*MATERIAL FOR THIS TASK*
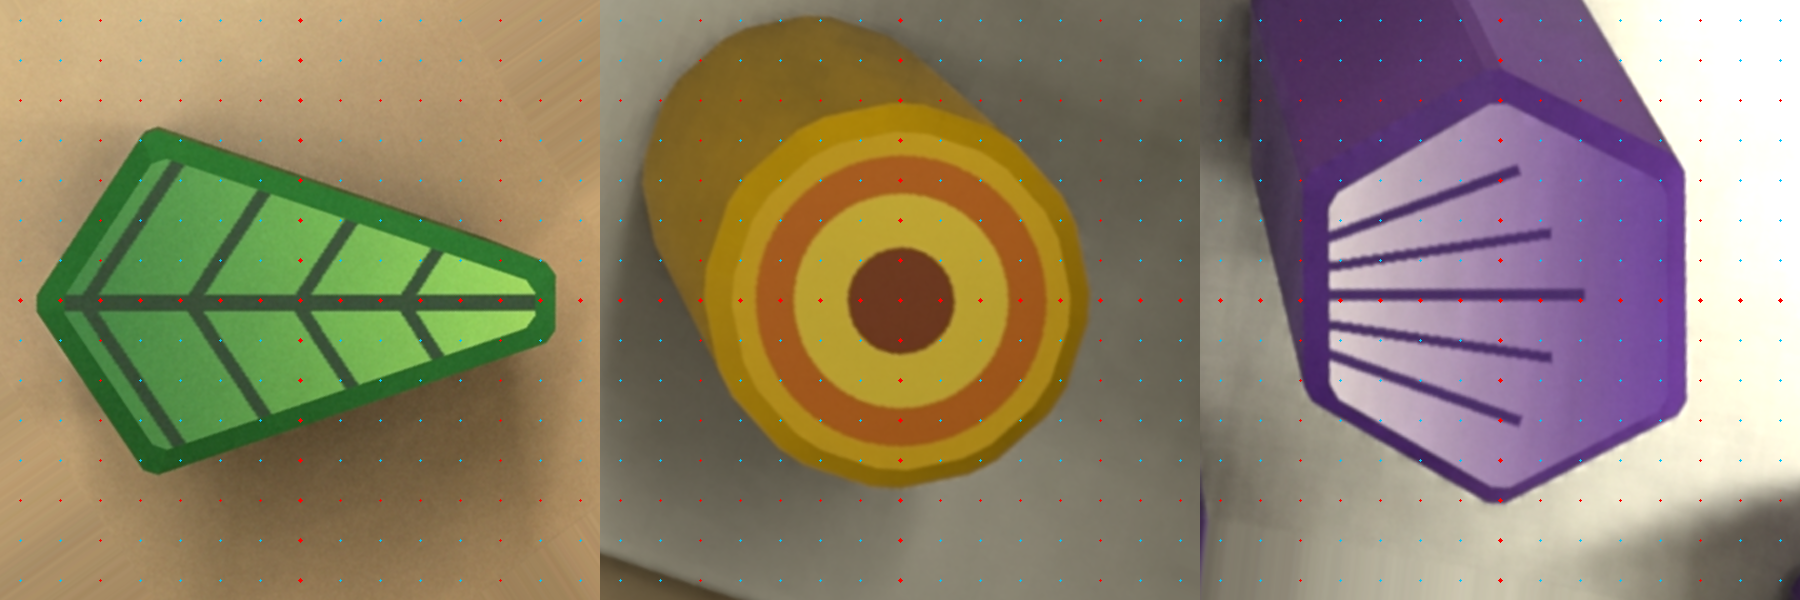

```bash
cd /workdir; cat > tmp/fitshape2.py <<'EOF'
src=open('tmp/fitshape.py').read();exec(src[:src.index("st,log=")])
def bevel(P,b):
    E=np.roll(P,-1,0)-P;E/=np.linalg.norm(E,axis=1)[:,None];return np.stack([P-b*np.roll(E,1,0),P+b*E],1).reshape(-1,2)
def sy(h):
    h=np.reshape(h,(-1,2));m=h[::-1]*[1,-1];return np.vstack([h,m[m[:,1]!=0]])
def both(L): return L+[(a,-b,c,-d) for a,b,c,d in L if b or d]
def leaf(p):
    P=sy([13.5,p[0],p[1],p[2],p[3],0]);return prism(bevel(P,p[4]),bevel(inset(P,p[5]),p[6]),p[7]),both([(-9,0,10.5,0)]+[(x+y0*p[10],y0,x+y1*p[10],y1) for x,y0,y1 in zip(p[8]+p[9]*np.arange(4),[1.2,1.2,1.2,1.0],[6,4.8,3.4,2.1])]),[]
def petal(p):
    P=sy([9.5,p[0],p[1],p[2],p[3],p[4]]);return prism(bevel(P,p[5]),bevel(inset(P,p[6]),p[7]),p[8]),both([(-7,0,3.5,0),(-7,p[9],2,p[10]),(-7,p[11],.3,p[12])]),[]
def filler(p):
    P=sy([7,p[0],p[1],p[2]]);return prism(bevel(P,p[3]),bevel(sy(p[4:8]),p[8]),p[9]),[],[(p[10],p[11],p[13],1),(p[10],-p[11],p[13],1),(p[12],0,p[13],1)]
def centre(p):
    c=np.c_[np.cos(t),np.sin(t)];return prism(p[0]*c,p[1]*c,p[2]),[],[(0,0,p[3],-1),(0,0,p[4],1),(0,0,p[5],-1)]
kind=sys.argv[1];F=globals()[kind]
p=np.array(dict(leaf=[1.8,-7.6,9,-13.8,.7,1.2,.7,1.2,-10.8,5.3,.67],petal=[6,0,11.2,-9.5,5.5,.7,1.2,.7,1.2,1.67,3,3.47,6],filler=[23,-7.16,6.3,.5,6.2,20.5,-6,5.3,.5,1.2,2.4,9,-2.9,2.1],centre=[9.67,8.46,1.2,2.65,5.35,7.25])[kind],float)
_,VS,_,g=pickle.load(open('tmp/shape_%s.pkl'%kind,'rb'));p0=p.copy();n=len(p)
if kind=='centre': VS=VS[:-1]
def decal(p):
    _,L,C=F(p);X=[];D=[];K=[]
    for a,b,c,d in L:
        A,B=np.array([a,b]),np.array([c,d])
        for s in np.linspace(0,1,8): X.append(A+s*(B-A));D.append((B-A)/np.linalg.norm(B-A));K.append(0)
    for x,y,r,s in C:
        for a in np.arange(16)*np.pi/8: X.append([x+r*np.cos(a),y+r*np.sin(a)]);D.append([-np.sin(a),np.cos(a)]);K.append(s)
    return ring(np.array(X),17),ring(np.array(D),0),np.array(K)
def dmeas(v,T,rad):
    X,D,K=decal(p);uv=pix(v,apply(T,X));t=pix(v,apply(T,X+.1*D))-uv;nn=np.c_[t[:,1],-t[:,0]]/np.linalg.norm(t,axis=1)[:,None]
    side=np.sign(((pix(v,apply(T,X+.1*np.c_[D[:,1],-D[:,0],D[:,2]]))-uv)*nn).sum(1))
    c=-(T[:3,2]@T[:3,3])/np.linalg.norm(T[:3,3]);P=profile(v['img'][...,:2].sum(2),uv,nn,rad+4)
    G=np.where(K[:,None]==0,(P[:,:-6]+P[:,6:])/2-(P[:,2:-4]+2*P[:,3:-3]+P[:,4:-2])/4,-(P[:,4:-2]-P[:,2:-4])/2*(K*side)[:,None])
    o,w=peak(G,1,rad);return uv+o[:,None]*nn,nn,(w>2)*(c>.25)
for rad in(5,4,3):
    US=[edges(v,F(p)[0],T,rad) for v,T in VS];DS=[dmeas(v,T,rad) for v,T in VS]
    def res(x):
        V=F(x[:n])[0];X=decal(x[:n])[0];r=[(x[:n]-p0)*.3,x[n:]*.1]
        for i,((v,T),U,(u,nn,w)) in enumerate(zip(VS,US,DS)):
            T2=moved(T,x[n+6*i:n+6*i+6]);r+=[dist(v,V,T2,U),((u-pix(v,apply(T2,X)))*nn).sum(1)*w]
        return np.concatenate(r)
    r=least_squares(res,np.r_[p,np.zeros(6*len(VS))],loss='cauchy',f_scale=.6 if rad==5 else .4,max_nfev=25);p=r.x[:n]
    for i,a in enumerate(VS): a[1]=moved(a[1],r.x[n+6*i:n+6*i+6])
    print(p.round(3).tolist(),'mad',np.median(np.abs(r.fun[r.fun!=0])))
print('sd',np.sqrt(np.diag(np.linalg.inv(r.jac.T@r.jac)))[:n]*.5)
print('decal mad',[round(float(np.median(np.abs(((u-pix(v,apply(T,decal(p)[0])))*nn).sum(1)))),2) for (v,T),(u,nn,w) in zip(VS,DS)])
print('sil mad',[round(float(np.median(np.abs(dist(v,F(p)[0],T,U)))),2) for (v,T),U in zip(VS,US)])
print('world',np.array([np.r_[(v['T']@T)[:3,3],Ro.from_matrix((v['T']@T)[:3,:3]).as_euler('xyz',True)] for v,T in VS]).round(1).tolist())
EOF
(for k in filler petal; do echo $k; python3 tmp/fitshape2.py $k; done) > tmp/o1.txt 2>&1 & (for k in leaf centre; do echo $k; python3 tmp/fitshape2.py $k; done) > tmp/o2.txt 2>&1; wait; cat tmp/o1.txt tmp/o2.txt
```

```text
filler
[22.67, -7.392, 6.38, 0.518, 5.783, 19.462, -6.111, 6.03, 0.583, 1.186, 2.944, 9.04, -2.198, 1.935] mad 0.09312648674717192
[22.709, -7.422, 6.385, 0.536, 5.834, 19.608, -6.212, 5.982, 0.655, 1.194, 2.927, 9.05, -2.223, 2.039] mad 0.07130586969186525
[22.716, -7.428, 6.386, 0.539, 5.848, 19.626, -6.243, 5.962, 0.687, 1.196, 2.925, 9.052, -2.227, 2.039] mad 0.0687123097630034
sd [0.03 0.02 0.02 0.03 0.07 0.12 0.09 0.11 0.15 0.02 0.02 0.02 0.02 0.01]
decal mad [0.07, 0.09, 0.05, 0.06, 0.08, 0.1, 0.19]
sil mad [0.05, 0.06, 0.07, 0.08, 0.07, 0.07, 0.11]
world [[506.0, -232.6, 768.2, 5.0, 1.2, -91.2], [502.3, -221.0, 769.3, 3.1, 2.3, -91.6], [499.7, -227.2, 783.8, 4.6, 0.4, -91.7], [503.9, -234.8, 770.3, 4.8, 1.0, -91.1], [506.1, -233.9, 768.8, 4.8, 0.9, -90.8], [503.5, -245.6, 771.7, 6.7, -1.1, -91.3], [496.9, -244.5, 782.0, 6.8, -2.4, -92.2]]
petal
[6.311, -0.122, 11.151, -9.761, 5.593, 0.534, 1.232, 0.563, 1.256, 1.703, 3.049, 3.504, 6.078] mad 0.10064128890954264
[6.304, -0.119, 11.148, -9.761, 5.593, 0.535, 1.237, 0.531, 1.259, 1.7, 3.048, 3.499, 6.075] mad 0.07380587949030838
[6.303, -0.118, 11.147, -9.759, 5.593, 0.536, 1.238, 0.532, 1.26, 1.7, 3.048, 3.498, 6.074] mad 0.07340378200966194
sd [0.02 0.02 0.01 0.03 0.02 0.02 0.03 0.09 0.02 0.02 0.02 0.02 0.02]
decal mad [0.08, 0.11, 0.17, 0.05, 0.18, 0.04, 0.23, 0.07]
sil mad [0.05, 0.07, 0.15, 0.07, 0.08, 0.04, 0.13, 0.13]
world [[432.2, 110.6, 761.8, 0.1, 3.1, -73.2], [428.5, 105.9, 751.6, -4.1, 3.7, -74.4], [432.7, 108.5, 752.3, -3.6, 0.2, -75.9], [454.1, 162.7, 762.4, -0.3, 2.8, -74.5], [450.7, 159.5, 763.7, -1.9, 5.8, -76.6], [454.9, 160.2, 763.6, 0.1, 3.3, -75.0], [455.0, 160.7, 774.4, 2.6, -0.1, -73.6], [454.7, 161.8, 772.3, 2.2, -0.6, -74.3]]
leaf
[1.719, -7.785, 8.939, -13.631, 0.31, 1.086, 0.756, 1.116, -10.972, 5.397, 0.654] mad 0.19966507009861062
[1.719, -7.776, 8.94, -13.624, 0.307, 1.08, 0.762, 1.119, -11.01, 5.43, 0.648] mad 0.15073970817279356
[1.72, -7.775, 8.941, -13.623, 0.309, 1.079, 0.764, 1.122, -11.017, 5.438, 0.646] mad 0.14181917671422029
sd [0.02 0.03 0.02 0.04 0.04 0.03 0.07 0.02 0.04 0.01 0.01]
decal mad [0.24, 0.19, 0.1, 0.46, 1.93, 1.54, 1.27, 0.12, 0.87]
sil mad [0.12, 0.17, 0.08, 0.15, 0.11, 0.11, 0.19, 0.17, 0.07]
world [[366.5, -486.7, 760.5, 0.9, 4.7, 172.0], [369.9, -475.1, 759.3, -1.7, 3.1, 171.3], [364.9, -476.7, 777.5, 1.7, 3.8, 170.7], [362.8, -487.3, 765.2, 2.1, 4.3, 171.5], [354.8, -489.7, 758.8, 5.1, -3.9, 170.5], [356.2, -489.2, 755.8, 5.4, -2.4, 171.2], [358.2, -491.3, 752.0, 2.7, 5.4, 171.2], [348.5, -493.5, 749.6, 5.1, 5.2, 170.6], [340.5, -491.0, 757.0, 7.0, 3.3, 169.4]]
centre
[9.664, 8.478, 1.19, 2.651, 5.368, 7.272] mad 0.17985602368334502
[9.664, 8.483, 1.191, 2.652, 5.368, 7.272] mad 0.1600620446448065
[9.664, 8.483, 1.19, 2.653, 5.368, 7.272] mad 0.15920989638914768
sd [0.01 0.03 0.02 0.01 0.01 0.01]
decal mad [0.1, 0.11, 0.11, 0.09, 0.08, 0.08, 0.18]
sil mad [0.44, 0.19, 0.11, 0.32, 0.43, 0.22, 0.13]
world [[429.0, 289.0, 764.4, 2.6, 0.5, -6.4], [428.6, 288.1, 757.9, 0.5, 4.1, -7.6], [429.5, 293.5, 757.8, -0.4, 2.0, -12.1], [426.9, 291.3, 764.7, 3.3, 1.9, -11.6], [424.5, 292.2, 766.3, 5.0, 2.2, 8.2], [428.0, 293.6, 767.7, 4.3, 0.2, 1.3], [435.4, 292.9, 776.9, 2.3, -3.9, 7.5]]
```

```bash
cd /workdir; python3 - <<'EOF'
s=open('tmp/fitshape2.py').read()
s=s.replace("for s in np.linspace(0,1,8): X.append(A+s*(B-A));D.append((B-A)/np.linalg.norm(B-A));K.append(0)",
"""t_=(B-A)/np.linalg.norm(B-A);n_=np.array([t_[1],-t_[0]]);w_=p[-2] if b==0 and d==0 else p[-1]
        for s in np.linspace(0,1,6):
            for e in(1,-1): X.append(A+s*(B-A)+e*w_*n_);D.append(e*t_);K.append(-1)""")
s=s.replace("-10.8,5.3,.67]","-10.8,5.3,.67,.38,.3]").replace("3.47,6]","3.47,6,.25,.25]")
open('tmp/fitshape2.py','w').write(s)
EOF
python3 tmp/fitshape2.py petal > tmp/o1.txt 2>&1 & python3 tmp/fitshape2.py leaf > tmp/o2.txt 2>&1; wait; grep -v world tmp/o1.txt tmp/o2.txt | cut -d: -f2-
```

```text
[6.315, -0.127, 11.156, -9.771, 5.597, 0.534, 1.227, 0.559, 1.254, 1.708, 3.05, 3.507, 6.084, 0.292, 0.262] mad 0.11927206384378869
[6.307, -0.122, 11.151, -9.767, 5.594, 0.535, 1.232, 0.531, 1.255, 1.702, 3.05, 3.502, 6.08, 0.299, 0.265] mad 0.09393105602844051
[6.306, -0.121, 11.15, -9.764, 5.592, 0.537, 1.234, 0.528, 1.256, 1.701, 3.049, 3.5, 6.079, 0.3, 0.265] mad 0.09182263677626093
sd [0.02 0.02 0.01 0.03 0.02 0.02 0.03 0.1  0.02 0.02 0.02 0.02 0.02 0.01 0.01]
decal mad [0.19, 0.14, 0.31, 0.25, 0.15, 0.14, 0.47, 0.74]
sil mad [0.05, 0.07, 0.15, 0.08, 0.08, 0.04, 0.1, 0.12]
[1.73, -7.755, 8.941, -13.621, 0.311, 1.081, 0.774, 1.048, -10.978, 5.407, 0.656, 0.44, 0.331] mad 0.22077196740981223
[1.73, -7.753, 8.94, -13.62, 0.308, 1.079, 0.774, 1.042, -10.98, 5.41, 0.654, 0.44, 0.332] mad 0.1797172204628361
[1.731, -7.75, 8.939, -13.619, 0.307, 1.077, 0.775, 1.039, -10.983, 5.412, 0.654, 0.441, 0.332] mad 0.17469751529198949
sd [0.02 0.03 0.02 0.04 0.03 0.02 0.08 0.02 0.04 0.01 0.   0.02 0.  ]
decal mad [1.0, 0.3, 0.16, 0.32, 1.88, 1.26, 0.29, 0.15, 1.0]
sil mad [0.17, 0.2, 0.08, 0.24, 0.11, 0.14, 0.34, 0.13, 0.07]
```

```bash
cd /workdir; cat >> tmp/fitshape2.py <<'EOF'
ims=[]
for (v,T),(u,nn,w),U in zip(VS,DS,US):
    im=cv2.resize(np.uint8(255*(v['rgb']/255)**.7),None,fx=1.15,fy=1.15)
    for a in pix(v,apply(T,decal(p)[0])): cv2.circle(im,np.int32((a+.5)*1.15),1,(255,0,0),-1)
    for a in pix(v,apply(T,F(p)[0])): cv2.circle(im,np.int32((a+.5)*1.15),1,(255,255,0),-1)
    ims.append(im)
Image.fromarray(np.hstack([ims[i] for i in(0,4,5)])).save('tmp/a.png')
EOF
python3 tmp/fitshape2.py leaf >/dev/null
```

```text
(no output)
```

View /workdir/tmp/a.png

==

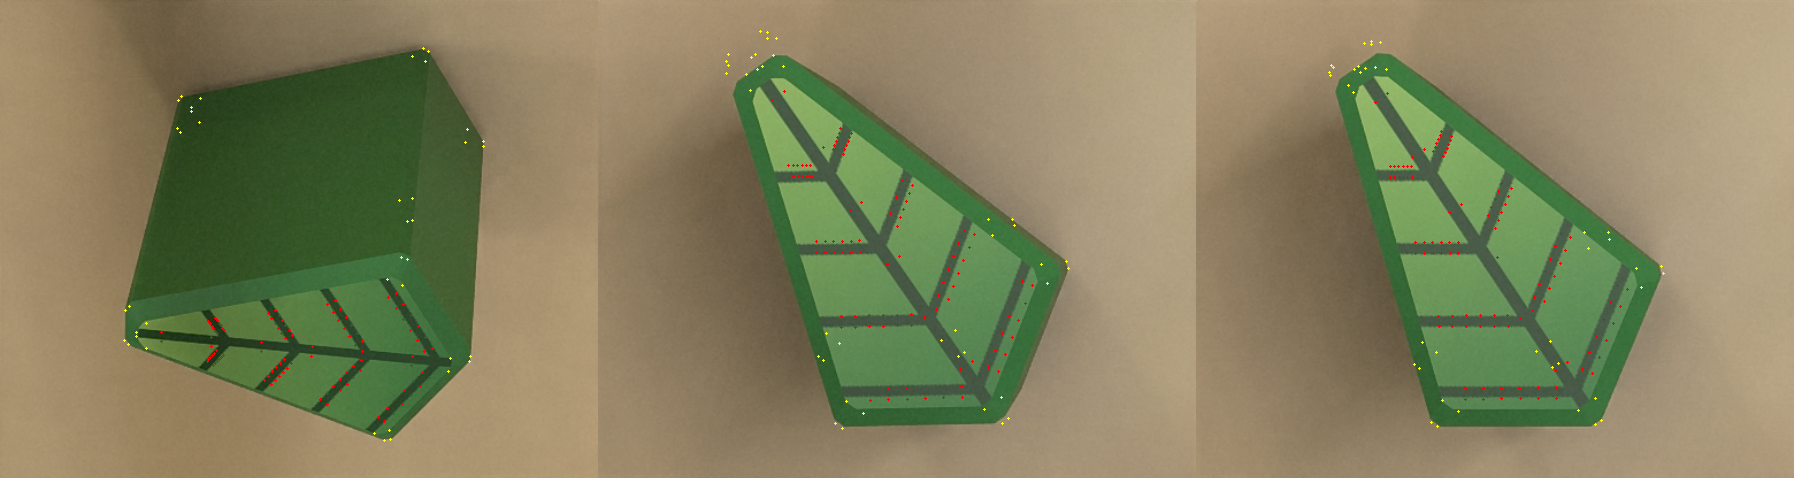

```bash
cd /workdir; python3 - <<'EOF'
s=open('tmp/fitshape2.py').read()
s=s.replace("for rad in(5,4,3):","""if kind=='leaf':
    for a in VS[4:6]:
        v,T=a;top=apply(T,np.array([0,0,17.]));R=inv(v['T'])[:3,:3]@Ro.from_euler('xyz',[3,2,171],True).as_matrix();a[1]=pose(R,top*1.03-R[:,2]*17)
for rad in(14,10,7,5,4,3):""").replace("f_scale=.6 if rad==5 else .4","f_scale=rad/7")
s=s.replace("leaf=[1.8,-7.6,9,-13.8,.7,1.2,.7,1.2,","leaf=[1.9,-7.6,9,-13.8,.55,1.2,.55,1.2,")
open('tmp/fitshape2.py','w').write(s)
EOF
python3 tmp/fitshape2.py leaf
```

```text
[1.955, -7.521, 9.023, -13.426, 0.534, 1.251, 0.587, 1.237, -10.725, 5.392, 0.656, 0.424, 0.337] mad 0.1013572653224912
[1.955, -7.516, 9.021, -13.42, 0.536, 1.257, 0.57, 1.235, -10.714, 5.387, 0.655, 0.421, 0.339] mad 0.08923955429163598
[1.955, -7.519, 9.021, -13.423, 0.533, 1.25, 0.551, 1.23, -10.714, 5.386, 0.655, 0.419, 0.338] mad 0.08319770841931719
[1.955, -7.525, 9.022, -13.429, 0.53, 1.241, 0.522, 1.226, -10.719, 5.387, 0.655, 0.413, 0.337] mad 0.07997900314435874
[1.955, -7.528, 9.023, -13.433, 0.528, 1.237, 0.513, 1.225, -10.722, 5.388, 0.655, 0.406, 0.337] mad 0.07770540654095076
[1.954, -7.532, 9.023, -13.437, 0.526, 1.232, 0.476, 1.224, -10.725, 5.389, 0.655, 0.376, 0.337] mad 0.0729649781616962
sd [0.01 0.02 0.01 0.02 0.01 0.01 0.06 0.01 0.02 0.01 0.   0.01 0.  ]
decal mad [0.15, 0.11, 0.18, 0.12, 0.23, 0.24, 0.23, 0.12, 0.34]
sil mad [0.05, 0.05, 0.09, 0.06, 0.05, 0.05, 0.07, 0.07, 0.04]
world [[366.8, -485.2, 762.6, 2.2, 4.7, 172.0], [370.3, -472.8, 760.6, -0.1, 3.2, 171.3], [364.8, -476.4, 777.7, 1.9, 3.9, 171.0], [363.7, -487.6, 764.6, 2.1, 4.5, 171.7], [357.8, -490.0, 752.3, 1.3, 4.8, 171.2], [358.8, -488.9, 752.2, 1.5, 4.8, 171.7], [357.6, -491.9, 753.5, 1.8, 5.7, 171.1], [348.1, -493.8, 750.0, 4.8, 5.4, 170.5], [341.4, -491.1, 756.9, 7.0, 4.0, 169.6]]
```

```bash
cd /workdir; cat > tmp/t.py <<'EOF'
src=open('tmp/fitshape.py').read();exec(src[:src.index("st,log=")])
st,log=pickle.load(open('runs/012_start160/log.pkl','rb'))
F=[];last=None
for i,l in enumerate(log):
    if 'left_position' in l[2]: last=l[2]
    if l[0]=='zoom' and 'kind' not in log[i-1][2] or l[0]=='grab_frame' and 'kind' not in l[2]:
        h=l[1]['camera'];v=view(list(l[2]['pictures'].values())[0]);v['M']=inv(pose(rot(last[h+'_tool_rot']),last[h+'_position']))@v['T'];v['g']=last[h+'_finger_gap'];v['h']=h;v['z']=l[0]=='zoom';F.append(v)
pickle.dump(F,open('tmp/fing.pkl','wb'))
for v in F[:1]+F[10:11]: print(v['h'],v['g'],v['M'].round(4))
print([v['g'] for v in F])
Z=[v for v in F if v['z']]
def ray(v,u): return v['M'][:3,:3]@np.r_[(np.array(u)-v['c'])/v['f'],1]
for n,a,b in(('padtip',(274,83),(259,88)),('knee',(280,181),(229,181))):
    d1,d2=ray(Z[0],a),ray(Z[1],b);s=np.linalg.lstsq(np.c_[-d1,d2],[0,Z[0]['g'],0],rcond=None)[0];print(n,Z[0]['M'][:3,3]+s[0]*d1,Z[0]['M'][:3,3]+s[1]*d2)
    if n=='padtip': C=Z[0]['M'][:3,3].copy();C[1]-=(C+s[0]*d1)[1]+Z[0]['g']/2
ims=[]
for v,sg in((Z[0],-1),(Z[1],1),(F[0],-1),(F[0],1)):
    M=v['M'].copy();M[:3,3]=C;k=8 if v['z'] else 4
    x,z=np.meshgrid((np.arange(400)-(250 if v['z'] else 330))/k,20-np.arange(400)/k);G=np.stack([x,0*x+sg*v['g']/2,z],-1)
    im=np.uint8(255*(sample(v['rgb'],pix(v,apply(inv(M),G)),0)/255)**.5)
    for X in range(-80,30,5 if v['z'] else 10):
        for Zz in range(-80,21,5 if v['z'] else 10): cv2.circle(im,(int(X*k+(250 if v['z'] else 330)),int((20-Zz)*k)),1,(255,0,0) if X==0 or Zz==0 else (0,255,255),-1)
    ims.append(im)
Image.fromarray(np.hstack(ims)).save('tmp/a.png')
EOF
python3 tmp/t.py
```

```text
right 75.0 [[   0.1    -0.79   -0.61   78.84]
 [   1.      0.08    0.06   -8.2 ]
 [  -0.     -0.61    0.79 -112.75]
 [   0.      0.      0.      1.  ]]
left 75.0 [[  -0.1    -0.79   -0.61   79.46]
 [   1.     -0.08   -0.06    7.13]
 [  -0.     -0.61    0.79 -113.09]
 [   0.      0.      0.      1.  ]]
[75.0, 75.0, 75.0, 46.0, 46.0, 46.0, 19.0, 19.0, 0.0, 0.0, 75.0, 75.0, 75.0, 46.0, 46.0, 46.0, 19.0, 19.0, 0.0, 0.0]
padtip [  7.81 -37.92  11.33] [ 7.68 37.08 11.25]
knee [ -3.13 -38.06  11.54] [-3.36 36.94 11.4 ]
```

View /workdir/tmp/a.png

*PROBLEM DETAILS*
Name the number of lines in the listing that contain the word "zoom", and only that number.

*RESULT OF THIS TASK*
2